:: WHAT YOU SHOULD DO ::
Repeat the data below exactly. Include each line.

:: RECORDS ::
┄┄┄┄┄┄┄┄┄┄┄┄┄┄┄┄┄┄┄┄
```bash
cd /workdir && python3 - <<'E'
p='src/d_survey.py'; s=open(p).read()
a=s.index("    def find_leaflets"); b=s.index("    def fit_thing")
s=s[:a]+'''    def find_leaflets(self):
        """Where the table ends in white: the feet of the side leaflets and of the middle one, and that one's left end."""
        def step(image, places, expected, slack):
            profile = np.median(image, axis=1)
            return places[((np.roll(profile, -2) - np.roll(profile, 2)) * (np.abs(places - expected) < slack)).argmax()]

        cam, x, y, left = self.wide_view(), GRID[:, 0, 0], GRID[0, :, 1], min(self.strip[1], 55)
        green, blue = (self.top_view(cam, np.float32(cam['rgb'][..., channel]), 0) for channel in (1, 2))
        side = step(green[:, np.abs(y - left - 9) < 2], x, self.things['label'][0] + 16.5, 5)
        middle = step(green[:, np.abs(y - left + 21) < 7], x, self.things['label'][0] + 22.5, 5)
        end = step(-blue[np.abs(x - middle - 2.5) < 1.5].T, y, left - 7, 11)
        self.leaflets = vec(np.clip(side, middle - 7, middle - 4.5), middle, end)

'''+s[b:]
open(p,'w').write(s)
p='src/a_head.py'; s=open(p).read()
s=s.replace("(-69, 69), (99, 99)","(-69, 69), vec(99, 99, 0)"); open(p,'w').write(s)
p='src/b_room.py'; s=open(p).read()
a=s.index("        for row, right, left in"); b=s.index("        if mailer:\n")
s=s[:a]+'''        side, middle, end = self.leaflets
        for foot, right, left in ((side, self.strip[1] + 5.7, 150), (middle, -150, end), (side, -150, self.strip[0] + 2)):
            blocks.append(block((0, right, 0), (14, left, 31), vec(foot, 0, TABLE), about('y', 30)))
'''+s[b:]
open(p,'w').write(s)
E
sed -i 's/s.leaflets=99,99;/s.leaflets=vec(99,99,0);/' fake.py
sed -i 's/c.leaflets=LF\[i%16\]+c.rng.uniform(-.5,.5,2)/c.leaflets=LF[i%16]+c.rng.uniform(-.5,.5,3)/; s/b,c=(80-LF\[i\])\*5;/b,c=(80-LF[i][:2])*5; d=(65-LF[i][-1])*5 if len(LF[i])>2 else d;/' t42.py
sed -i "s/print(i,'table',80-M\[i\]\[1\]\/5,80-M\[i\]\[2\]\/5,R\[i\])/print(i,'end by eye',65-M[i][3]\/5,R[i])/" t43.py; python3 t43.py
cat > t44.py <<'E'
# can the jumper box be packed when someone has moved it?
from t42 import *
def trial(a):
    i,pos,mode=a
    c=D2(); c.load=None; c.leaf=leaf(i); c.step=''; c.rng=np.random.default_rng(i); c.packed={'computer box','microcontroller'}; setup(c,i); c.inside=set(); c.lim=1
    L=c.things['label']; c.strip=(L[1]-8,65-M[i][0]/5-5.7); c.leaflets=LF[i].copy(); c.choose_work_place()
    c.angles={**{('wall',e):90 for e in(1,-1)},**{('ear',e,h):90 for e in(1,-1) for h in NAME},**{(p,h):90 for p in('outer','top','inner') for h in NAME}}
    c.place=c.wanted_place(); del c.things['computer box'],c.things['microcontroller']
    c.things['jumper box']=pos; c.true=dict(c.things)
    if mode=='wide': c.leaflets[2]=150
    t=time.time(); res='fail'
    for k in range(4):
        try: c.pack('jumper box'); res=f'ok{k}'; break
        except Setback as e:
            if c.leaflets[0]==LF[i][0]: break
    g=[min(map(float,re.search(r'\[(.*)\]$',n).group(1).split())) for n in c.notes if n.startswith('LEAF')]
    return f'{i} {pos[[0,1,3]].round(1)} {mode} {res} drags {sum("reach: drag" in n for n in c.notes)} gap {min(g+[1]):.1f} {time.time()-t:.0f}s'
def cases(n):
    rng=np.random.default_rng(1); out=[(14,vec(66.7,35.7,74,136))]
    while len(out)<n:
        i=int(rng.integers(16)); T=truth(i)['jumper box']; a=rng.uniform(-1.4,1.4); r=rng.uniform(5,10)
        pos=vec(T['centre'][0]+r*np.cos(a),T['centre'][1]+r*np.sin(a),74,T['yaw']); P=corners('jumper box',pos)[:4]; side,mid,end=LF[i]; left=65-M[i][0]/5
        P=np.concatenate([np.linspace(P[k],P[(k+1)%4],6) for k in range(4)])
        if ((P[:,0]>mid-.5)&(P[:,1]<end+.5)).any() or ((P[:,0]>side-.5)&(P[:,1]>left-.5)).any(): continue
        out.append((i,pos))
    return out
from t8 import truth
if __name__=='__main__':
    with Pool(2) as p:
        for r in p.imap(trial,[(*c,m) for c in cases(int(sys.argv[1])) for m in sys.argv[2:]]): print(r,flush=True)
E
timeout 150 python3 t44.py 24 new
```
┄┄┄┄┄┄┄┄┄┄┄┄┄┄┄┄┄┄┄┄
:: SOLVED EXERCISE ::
```bash
cd /workdir && python3 - <<'E'
p='src/d_survey.py'; s=open(p).read()
a=s.index("    def find_leaflets"); b=s.index("    def fit_thing")
s=s[:a]+'''    def find_leaflets(self):
        """Where the table ends in white: the feet of the side leaflets and of the middle one, and that one's left end."""
        def step(image, places, expected, slack):
            profile = np.median(image, axis=1)
            return places[((np.roll(profile, -2) - np.roll(profile, 2)) * (np.abs(places - expected) < slack)).argmax()]

        cam, x, y, left = self.wide_view(), GRID[:, 0, 0], GRID[0, :, 1], min(self.strip[1], 55)
        green, blue = (self.top_view(cam, np.float32(cam['rgb'][..., channel]), 0) for channel in (1, 2))
        side = step(green[:, np.abs(y - left - 9) < 2], x, self.things['label'][0] + 16.5, 5)
        middle = step(green[:, np.abs(y - left + 21) < 7], x, self.things['label'][0] + 22.5, 5)
        end = step(-blue[np.abs(x - middle - 2.5) < 1.5].T, y, left - 7, 11)
        self.leaflets = vec(np.clip(side, middle - 7, middle - 4.5), middle, end)

'''+s[b:]
open(p,'w').write(s)
p='src/a_head.py'; s=open(p).read()
s=s.replace("(-69, 69), (99, 99)","(-69, 69), vec(99, 99, 0)"); open(p,'w').write(s)
p='src/b_room.py'; s=open(p).read()
a=s.index("        for row, right, left in"); b=s.index("        if mailer:\n")
s=s[:a]+'''        side, middle, end = self.leaflets
        for foot, right, left in ((side, self.strip[1] + 5.7, 150), (middle, -150, end), (side, -150, self.strip[0] + 2)):
            blocks.append(block((0, right, 0), (14, left, 31), vec(foot, 0, TABLE), about('y', 30)))
'''+s[b:]
open(p,'w').write(s)
E
sed -i 's/s.leaflets=99,99;/s.leaflets=vec(99,99,0);/' fake.py
sed -i 's/c.leaflets=LF\[i%16\]+c.rng.uniform(-.5,.5,2)/c.leaflets=LF[i%16]+c.rng.uniform(-.5,.5,3)/; s/b,c=(80-LF\[i\])\*5;/b,c=(80-LF[i][:2])*5; d=(65-LF[i][-1])*5 if len(LF[i])>2 else d;/' t42.py
sed -i "s/print(i,'table',80-M\[i\]\[1\]\/5,80-M\[i\]\[2\]\/5,R\[i\])/print(i,'end by eye',65-M[i][3]\/5,R[i])/" t43.py; python3 t43.py
cat > t44.py <<'E'
# can the jumper box be packed when someone has moved it?
from t42 import *
def trial(a):
    i,pos,mode=a
    c=D2(); c.load=None; c.leaf=leaf(i); c.step=''; c.rng=np.random.default_rng(i); c.packed={'computer box','microcontroller'}; setup(c,i); c.inside=set(); c.lim=1
    L=c.things['label']; c.strip=(L[1]-8,65-M[i][0]/5-5.7); c.leaflets=LF[i].copy(); c.choose_work_place()
    c.angles={**{('wall',e):90 for e in(1,-1)},**{('ear',e,h):90 for e in(1,-1) for h in NAME},**{(p,h):90 for p in('outer','top','inner') for h in NAME}}
    c.place=c.wanted_place(); del c.things['computer box'],c.things['microcontroller']
    c.things['jumper box']=pos; c.true=dict(c.things)
    if mode=='wide': c.leaflets[2]=150
    t=time.time(); res='fail'
    for k in range(4):
        try: c.pack('jumper box'); res=f'ok{k}'; break
        except Setback as e:
            if c.leaflets[0]==LF[i][0]: break
    g=[min(map(float,re.search(r'\[(.*)\]$',n).group(1).split())) for n in c.notes if n.startswith('LEAF')]
    return f'{i} {pos[[0,1,3]].round(1)} {mode} {res} drags {sum("reach: drag" in n for n in c.notes)} gap {min(g+[1]):.1f} {time.time()-t:.0f}s'
def cases(n):
    rng=np.random.default_rng(1); out=[(14,vec(66.7,35.7,74,136))]
    while len(out)<n:
        i=int(rng.integers(16)); T=truth(i)['jumper box']; a=rng.uniform(-1.4,1.4); r=rng.uniform(5,10)
        pos=vec(T['centre'][0]+r*np.cos(a),T['centre'][1]+r*np.sin(a),74,T['yaw']); P=corners('jumper box',pos)[:4]; side,mid,end=LF[i]; left=65-M[i][0]/5
        P=np.concatenate([np.linspace(P[k],P[(k+1)%4],6) for k in range(4)])
        if ((P[:,0]>mid-.5)&(P[:,1]<end+.5)).any() or ((P[:,0]>side-.5)&(P[:,1]>left-.5)).any(): continue
        out.append((i,pos))
    return out
from t8 import truth
if __name__=='__main__':
    with Pool(2) as p:
        for r in p.imap(trial,[(*c,m) for c in cases(int(sys.argv[1])) for m in sys.argv[2:]]): print(r,flush=True)
E
timeout 150 python3 t44.py 24 new
```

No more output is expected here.